Em um comunicado, a porta-voz da Casa Branca, Anna Kelly, disse que a decisão da Igreja Episcopal "levanta sérios questionamentos sobre seu suposto empenho com as ajudas humanitárias". Ela disse que "os africâneres enfrentaram horrores indizíveis" e "não são menos merecedores de reassentamento como refugiados do que as centenas de milhares de outras pessoas que foram admitidos nos Estados Unidos durante o governo anterior".
Kelly acrescentou: "O presidente Trump foi claro: o reassentamento de refugiados deve ser uma questão de necessidade, não de política".
O governo Trump praticamente congelou o programa para os refugiados, com os africâneres entre as poucas — e talvez as únicas — pessoas a quem foi concedida entrada como refugiados desde janeiro, apesar dos milhares de pessoas de outros países esperando entrar nos Estados Unidos para evitar perseguições e violências. Pouco depois de assumir o cargo, Trump assinou uma ordem executiva que substancialmente bloqueou o programa para os refugiados e suspendeu os pagamentos a organizações que prestam assistência no reassentamento de refugiados — incluindo os pagamentos por trabalho já realizado. A mudança deixou os refugiados — incluindo cristãos em fuga da perseguição religiosa — sem um caminho claro a seguir e forçou os 10 grupos que nos Estados Unidos atuam no reassentamento de refugiados, sete dos quais baseados na fé, a demitir dezenas de funcionários enquanto tentavam ainda sustentar os refugiados recém-chegados. Quatro dos grupos religiosos entraram com duas ações judiciais separadas, uma das quais resultou recentemente em uma decisão que deveria ter reiniciado o programa. No entanto, grupos de refugiados acusaram o governo de "atrasar o cumprimento" da ordem judicial.

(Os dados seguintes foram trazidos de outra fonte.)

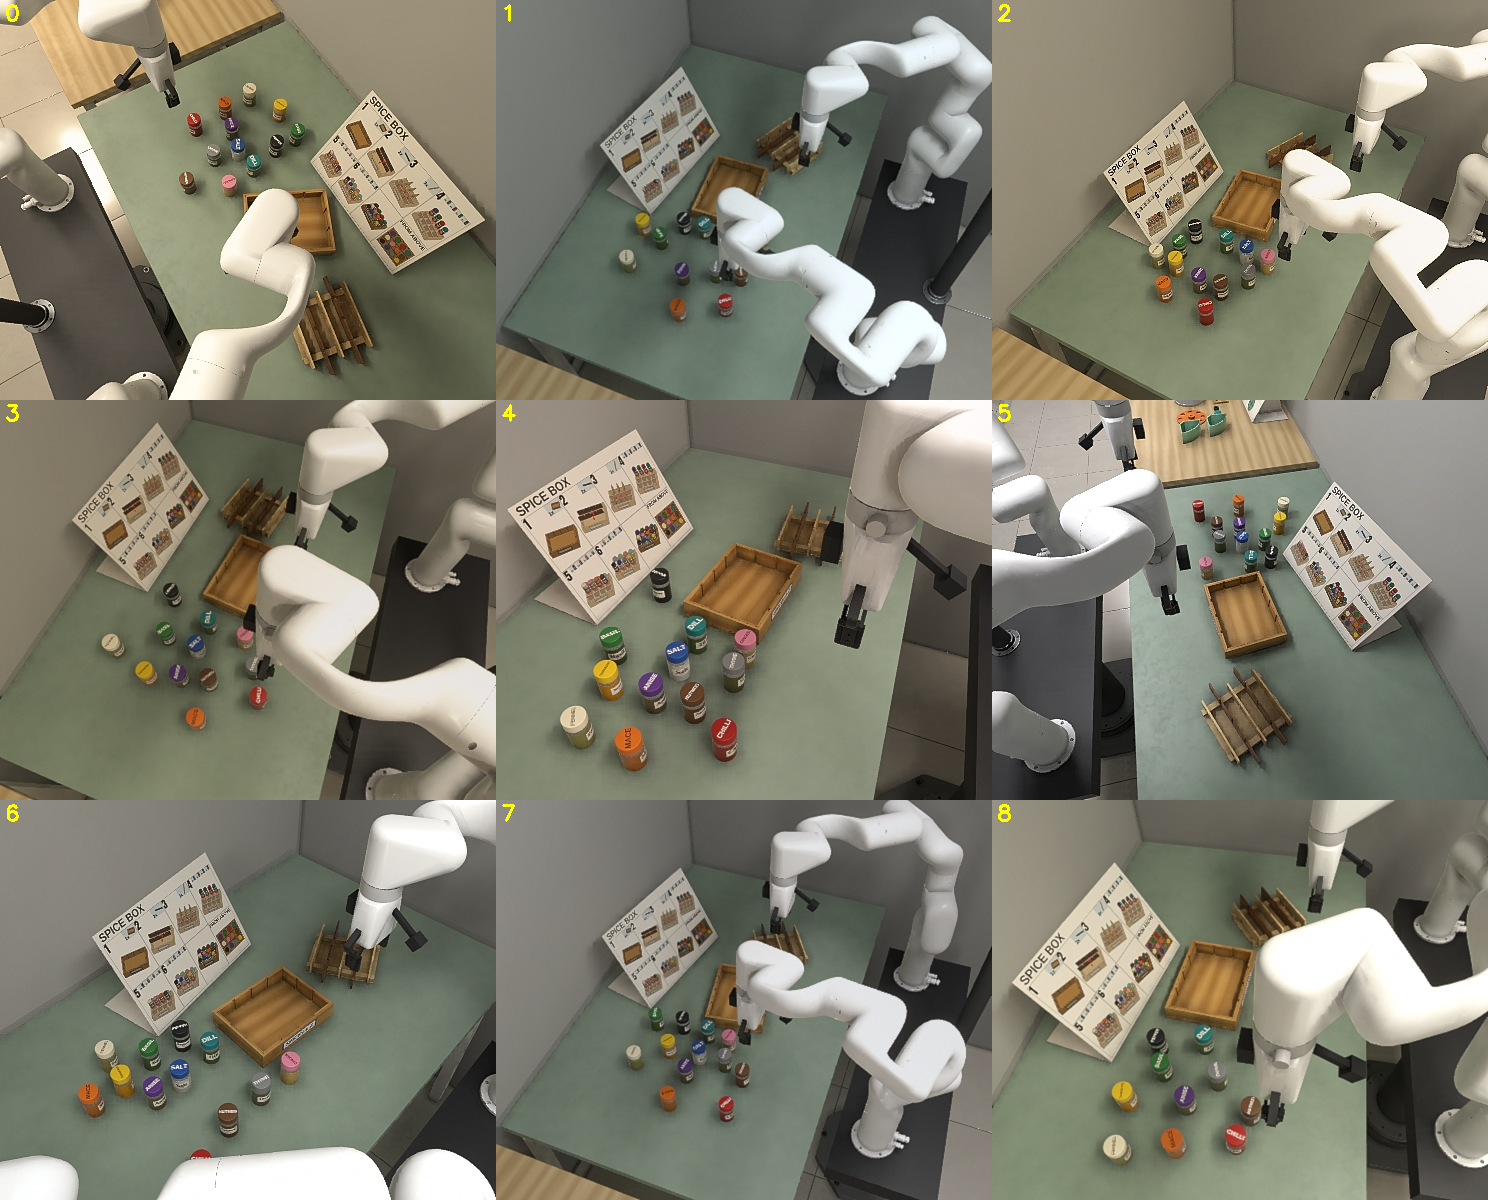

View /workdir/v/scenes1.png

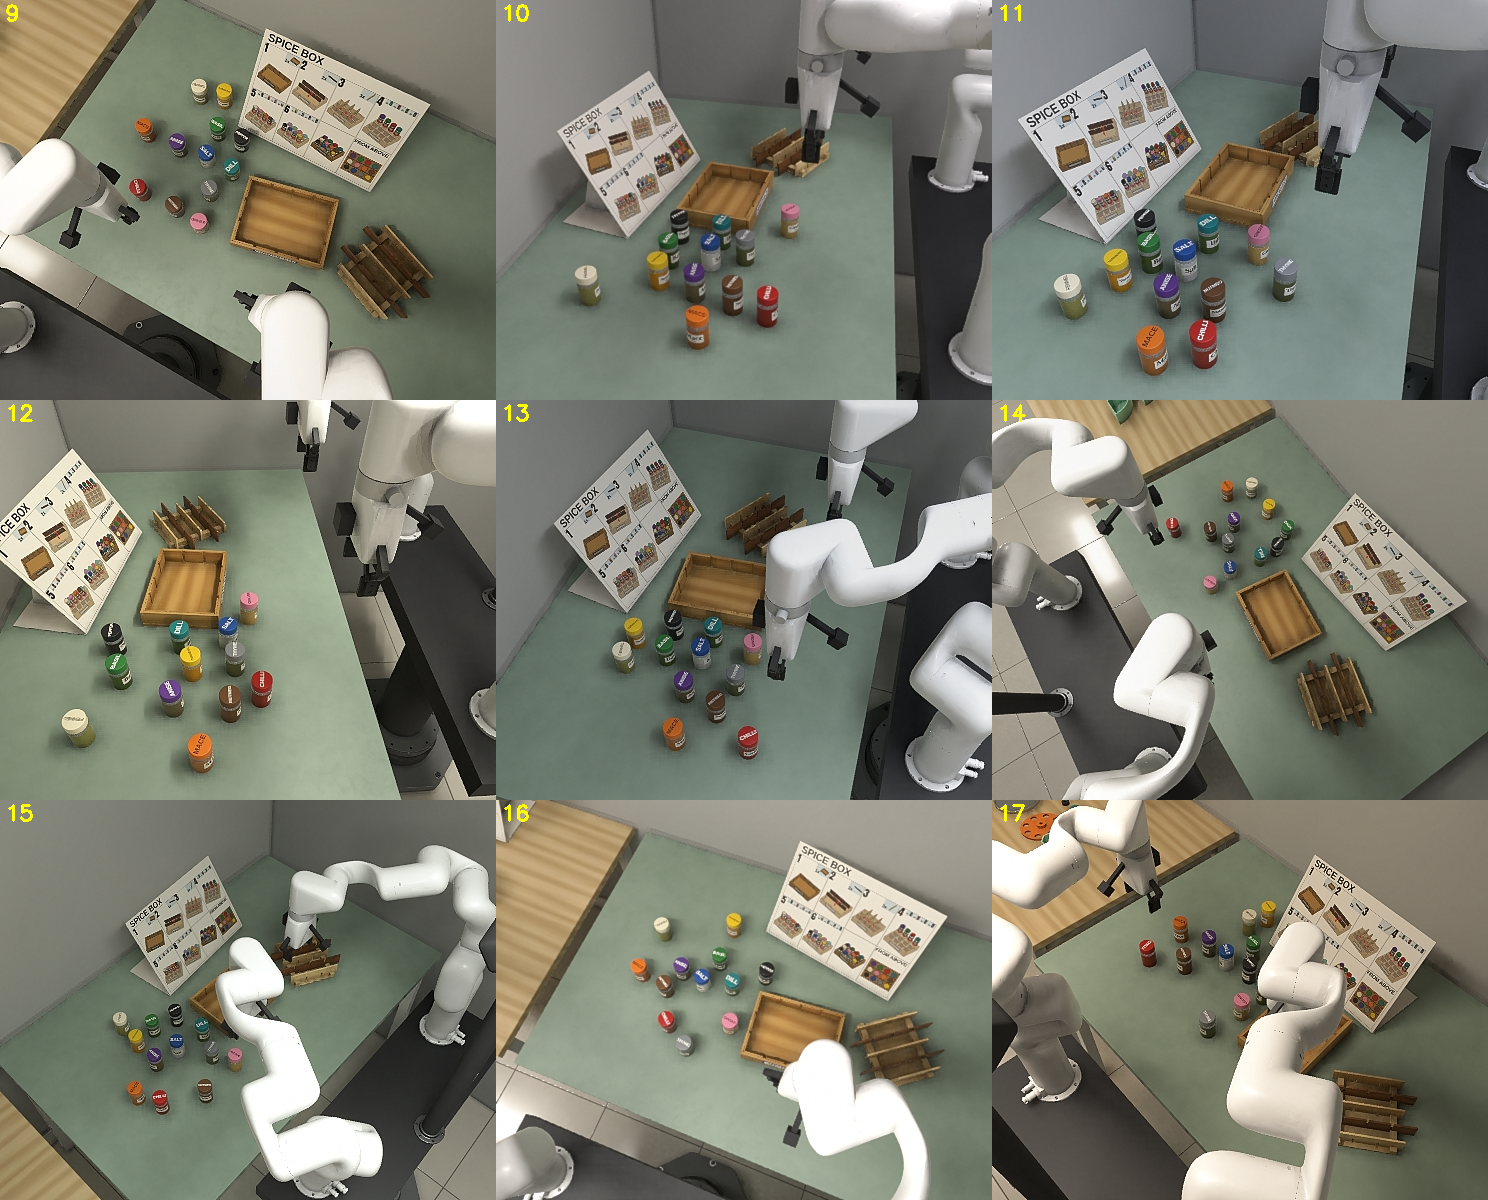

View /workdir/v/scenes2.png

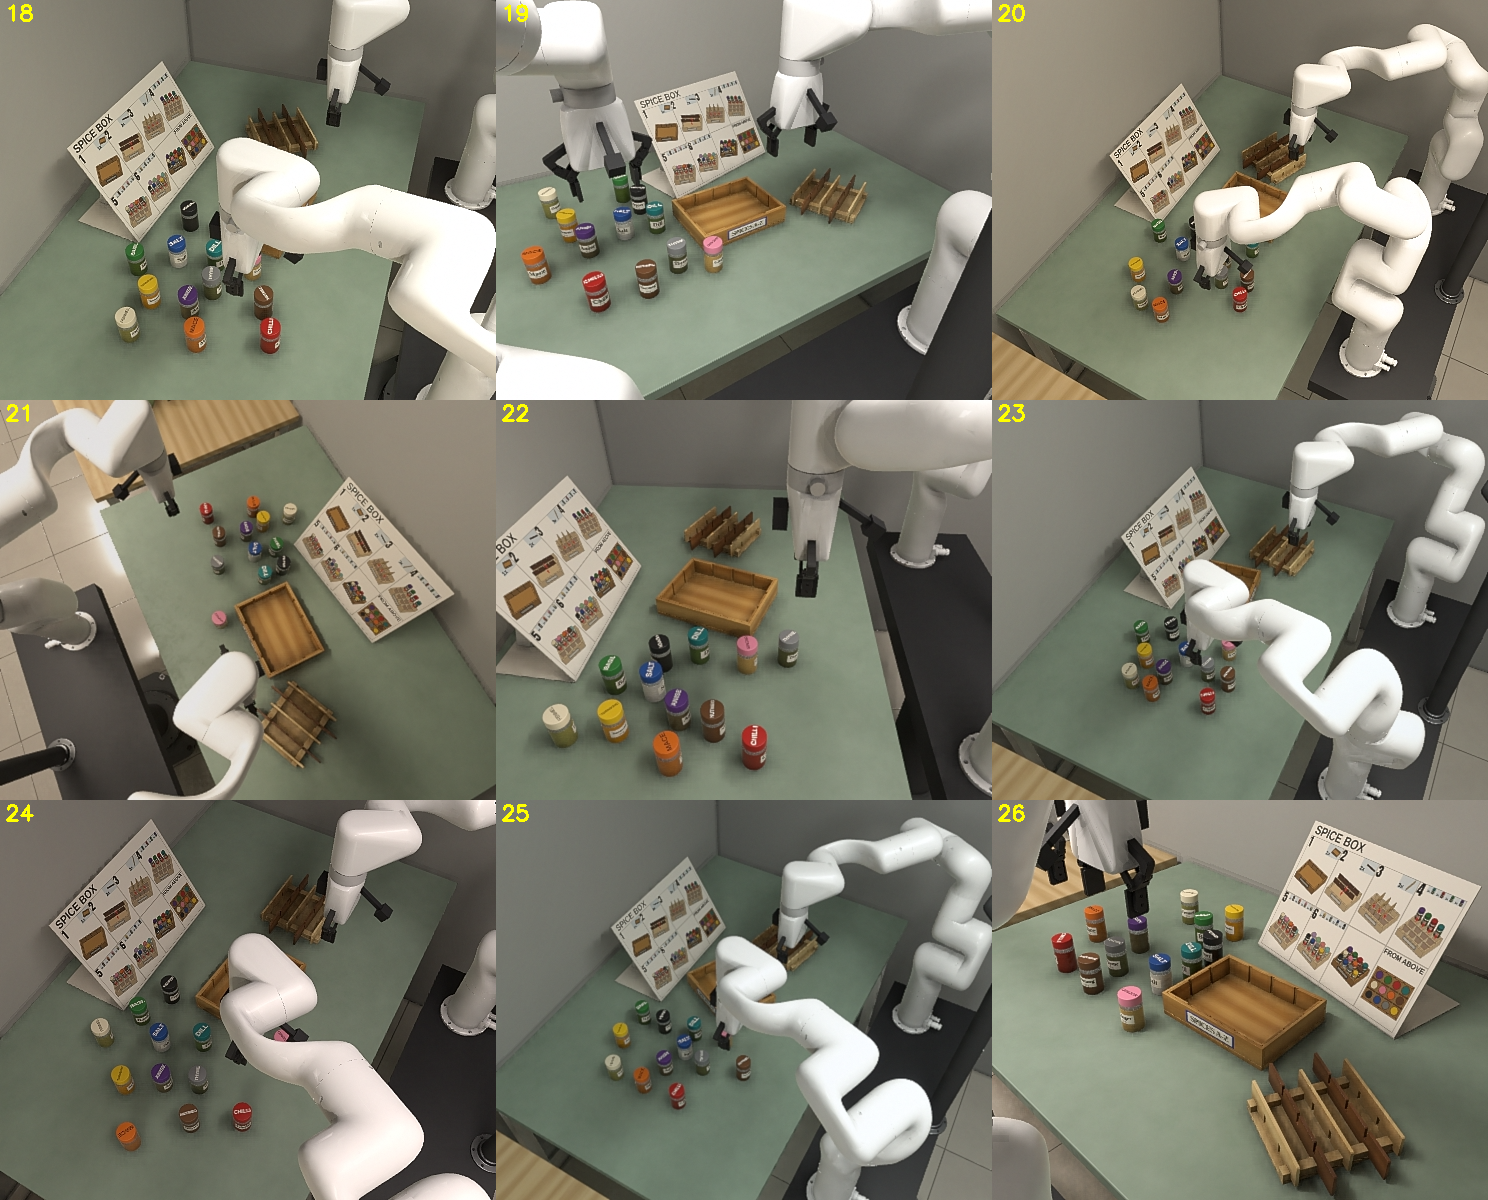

Um representante do Church World Service, que está entre os grupos que estão processando o governo, declarou que a organização "concordou em dar apoio a uma família por meio de serviços a distância", mas apontou para uma outra declaração da semana passada expressando a contínua frustração com as ações do governo. “Estamos preocupados com o fato de o governo dos EUA tenha escolhido acelerar a admissão de africâneres enquanto se opõe ativamente às ordens judiciais de fornecer reassentamento vital a outras populações de refugiados em extrema necessidade”, declarou na semana passada Rick Santos, chefe do Church World Service, um dos grupos de reassentamento que processam o governo.
“Ao reassentar essa população, o governo demonstra que ainda tem capacidade para examinar, processar e transportar os refugiados para os Estados Unidos com rapidez”, disse Santos.
“É hora de o governo honrar o compromisso da nossa nação com as milhares de famílias de refugiados que abandonou com sua ordem executiva cruel e ilegal”. Matthew Soerens, vice-presidente da World Relief, um grupo cristão evangélico que ajuda no reassentamento de refugiados, declarou em um e-mail que seu grupo planeja “ajudar um pequeno número” de recém-chegados que se qualificam para serviços financiados pelo Escritório de Reassentamento de Refugiados. Mas ele acrescentou que a situação é "complicada pelo fato de que o governo não está trazendo-os para os Estados Unidos por meio do processo tradicional de reassentamento inicial do Departamento de Estado, onde a World Relief é historicamente uma das dez agências privadas que atendem essa parceria público-privada, porque esse processo permanece suspenso". E acrescentou: "Nossa principal resposta a essa situação é continuar a instar o governo a retomar o processo de reassentamento inicial para uma ampla gama de indivíduos que fugiram das perseguições por causa de sua fé, suas opiniões políticas, sua raça ou outros motivos previstos pelas lei dos EUA — e destacar a determinação para que seja feito por cristãos evangélicos que são a principal base de apoio da World Relief, incluindo alguns evangélicos muito conservadores que veem o reassentamento de refugiados como uma ferramenta vital para proteger aqueles a quem a liberdade religiosa é negada no exterior".